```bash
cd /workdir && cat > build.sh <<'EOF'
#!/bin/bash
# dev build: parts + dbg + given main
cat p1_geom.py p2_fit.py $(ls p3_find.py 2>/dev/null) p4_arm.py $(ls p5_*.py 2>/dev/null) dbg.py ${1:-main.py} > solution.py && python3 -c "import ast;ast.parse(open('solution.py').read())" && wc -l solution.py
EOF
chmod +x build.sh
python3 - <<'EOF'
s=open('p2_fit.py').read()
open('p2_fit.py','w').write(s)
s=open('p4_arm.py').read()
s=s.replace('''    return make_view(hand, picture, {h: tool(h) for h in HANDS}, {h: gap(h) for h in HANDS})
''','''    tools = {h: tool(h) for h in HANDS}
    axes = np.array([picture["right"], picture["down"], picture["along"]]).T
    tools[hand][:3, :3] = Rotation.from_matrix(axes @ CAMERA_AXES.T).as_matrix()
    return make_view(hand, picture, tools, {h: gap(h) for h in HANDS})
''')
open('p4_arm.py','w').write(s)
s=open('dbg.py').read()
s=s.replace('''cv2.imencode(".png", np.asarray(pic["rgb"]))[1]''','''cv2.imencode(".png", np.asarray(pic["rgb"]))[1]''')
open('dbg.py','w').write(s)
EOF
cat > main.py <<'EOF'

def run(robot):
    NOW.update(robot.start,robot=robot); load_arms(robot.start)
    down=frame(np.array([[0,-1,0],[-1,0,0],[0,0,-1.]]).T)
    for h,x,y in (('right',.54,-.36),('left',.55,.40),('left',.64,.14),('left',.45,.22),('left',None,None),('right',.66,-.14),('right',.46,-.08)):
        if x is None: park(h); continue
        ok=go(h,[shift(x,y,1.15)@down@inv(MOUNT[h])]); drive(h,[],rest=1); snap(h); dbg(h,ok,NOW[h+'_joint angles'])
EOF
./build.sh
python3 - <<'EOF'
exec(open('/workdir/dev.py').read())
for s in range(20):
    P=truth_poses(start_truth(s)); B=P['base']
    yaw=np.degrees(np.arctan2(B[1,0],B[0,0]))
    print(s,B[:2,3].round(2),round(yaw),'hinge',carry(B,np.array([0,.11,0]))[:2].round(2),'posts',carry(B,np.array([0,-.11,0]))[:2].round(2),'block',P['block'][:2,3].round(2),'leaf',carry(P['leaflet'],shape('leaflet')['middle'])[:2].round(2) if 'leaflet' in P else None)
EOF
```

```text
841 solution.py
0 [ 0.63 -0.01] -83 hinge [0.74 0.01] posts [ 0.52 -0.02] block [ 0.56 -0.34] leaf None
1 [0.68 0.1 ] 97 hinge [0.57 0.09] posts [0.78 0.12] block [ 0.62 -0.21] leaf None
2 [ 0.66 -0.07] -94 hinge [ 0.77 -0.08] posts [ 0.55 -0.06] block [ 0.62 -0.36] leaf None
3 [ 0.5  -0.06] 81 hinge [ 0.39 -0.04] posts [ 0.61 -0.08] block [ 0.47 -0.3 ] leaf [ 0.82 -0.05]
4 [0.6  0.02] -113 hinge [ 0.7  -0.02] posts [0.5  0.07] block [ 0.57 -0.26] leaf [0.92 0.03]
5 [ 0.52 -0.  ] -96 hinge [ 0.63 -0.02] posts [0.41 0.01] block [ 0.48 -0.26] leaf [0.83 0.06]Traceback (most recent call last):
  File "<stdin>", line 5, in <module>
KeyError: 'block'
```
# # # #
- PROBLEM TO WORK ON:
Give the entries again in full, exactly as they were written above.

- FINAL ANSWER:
```bash
cd /workdir && cat > build.sh <<'EOF'
#!/bin/bash
# dev build: parts + dbg + given main
cat p1_geom.py p2_fit.py $(ls p3_find.py 2>/dev/null) p4_arm.py $(ls p5_*.py 2>/dev/null) dbg.py ${1:-main.py} > solution.py && python3 -c "import ast;ast.parse(open('solution.py').read())" && wc -l solution.py
EOF
chmod +x build.sh
python3 - <<'EOF'
s=open('p2_fit.py').read()
open('p2_fit.py','w').write(s)
s=open('p4_arm.py').read()
s=s.replace('''    return make_view(hand, picture, {h: tool(h) for h in HANDS}, {h: gap(h) for h in HANDS})
''','''    tools = {h: tool(h) for h in HANDS}
    axes = np.array([picture["right"], picture["down"], picture["along"]]).T
    tools[hand][:3, :3] = Rotation.from_matrix(axes @ CAMERA_AXES.T).as_matrix()
    return make_view(hand, picture, tools, {h: gap(h) for h in HANDS})
''')
open('p4_arm.py','w').write(s)
s=open('dbg.py').read()
s=s.replace('''cv2.imencode(".png", np.asarray(pic["rgb"]))[1]''','''cv2.imencode(".png", np.asarray(pic["rgb"]))[1]''')
open('dbg.py','w').write(s)
EOF
cat > main.py <<'EOF'

def run(robot):
    NOW.update(robot.start,robot=robot); load_arms(robot.start)
    down=frame(np.array([[0,-1,0],[-1,0,0],[0,0,-1.]]).T)
    for h,x,y in (('right',.54,-.36),('left',.55,.40),('left',.64,.14),('left',.45,.22),('left',None,None),('right',.66,-.14),('right',.46,-.08)):
        if x is None: park(h); continue
        ok=go(h,[shift(x,y,1.15)@down@inv(MOUNT[h])]); drive(h,[],rest=1); snap(h); dbg(h,ok,NOW[h+'_joint angles'])
EOF
./build.sh
python3 - <<'EOF'
exec(open('/workdir/dev.py').read())
for s in range(20):
    P=truth_poses(start_truth(s)); B=P['base']
    yaw=np.degrees(np.arctan2(B[1,0],B[0,0]))
    print(s,B[:2,3].round(2),round(yaw),'hinge',carry(B,np.array([0,.11,0]))[:2].round(2),'posts',carry(B,np.array([0,-.11,0]))[:2].round(2),'block',P['block'][:2,3].round(2),'leaf',carry(P['leaflet'],shape('leaflet')['middle'])[:2].round(2) if 'leaflet' in P else None)
EOF
```

```text
841 solution.py
0 [ 0.63 -0.01] -83 hinge [0.74 0.01] posts [ 0.52 -0.02] block [ 0.56 -0.34] leaf None
1 [0.68 0.1 ] 97 hinge [0.57 0.09] posts [0.78 0.12] block [ 0.62 -0.21] leaf None
2 [ 0.66 -0.07] -94 hinge [ 0.77 -0.08] posts [ 0.55 -0.06] block [ 0.62 -0.36] leaf None
3 [ 0.5  -0.06] 81 hinge [ 0.39 -0.04] posts [ 0.61 -0.08] block [ 0.47 -0.3 ] leaf [ 0.82 -0.05]
4 [0.6  0.02] -113 hinge [ 0.7  -0.02] posts [0.5  0.07] block [ 0.57 -0.26] leaf [0.92 0.03]
5 [ 0.52 -0.  ] -96 hinge [ 0.63 -0.02] posts [0.41 0.01] block [ 0.48 -0.26] leaf [0.83 0.06]Traceback (most recent call last):
  File "<stdin>", line 5, in <module>
KeyError: 'block'
```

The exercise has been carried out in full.